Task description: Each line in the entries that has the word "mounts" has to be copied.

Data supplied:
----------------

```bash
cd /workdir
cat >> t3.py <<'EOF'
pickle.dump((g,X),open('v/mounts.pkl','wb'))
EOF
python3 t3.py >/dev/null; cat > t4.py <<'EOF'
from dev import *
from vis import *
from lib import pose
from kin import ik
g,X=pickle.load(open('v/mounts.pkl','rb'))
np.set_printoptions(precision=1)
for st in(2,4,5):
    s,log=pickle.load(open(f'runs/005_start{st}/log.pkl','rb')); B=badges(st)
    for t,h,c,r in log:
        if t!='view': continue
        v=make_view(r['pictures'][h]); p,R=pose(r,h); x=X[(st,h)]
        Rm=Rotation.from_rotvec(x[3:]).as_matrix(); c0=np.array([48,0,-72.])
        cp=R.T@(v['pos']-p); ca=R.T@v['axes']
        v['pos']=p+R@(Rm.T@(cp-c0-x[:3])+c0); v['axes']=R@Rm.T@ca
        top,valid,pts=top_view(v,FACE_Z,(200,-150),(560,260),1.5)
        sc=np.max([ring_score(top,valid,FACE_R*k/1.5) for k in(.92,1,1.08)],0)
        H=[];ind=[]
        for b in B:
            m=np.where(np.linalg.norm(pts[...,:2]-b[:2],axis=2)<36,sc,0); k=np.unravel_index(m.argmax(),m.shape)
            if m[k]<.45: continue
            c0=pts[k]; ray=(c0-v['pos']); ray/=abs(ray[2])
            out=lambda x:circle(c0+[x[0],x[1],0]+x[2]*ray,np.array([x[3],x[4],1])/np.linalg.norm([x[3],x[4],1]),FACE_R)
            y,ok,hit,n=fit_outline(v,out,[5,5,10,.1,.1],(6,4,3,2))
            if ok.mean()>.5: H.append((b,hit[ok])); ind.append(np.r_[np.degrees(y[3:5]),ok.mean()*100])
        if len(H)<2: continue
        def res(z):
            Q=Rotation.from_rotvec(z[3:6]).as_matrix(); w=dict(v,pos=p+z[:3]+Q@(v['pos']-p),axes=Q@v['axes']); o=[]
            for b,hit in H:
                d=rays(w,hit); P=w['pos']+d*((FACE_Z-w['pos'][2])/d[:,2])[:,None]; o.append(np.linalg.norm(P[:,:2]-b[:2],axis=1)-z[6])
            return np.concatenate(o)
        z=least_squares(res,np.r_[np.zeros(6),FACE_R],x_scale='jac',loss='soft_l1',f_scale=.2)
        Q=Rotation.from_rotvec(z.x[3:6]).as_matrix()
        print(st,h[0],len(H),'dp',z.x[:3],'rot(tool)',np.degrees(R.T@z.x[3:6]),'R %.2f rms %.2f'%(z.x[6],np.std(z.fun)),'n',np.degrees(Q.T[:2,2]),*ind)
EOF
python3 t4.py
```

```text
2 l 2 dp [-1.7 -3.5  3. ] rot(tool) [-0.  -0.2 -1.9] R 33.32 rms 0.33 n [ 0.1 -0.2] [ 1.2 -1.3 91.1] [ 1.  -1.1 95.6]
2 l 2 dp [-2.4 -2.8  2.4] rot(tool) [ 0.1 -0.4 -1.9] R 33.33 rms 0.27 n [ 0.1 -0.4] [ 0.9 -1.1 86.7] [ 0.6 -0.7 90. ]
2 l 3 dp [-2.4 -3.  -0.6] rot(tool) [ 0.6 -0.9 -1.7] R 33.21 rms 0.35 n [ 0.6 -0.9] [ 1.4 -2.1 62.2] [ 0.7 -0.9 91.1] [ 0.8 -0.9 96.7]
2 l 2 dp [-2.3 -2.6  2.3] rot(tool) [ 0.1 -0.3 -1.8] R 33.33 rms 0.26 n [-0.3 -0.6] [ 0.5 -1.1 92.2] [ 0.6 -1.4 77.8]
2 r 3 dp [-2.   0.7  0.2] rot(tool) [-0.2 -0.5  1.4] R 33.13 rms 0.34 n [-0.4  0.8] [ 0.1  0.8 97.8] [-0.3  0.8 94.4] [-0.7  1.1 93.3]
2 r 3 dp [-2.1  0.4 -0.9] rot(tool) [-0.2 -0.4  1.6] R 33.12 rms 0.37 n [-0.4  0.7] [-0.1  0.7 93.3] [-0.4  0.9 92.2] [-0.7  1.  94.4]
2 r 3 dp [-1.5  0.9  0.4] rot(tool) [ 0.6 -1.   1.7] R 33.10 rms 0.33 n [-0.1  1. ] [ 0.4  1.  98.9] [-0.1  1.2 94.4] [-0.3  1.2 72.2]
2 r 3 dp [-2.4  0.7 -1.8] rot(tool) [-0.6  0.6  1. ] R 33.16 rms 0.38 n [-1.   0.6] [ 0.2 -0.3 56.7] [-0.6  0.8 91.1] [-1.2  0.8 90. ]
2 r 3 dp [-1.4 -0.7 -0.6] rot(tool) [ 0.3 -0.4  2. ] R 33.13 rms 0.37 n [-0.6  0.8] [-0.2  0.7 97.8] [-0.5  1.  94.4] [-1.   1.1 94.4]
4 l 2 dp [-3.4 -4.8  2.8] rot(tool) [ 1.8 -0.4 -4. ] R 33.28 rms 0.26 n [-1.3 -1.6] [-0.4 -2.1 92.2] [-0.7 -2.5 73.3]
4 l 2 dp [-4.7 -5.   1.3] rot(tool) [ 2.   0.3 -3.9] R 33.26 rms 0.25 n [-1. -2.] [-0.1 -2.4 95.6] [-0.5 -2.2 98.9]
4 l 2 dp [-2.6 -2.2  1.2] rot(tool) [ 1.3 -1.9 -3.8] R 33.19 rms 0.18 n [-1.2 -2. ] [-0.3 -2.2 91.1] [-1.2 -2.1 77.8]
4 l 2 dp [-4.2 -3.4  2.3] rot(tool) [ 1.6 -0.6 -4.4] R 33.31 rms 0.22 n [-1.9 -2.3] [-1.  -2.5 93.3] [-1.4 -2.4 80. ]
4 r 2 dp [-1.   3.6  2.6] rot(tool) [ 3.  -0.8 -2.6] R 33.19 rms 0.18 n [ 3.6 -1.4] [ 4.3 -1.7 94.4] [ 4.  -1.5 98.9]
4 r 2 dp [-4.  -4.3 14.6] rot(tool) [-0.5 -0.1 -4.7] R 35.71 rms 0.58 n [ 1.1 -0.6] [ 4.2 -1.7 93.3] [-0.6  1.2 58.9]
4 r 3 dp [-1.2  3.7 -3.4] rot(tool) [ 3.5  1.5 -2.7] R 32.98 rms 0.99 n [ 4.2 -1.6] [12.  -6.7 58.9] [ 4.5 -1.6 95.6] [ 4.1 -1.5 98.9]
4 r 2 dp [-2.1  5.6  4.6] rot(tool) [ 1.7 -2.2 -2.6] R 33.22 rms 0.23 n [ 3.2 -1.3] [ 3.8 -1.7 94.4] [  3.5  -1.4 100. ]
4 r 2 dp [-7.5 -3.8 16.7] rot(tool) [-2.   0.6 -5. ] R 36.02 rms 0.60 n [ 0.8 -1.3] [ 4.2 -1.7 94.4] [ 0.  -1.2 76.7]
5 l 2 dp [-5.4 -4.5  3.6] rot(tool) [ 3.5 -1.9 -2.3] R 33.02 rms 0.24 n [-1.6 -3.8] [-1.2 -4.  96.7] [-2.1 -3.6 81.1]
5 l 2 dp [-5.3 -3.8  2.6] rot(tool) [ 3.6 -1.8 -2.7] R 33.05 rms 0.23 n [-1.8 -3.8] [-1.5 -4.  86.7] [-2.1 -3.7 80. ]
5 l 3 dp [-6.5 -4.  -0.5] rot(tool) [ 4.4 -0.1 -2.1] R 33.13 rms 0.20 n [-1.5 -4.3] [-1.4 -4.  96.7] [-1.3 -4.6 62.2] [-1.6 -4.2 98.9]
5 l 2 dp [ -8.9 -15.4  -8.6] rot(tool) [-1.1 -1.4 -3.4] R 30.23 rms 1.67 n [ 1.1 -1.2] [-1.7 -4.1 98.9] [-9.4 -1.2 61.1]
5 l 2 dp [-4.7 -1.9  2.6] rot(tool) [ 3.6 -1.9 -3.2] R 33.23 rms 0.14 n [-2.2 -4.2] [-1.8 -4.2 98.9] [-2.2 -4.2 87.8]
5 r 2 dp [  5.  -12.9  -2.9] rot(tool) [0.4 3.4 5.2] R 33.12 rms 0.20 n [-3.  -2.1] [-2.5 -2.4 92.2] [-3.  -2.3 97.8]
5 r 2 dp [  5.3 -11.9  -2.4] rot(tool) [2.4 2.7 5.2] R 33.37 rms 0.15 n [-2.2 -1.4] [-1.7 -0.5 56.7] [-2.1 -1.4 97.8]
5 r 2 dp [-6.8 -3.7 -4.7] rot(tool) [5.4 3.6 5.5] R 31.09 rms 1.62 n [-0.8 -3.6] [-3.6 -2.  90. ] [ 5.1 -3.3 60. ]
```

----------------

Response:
pickle.dump((g,X),open('v/mounts.pkl','wb'))
g,X=pickle.load(open('v/mounts.pkl','rb'))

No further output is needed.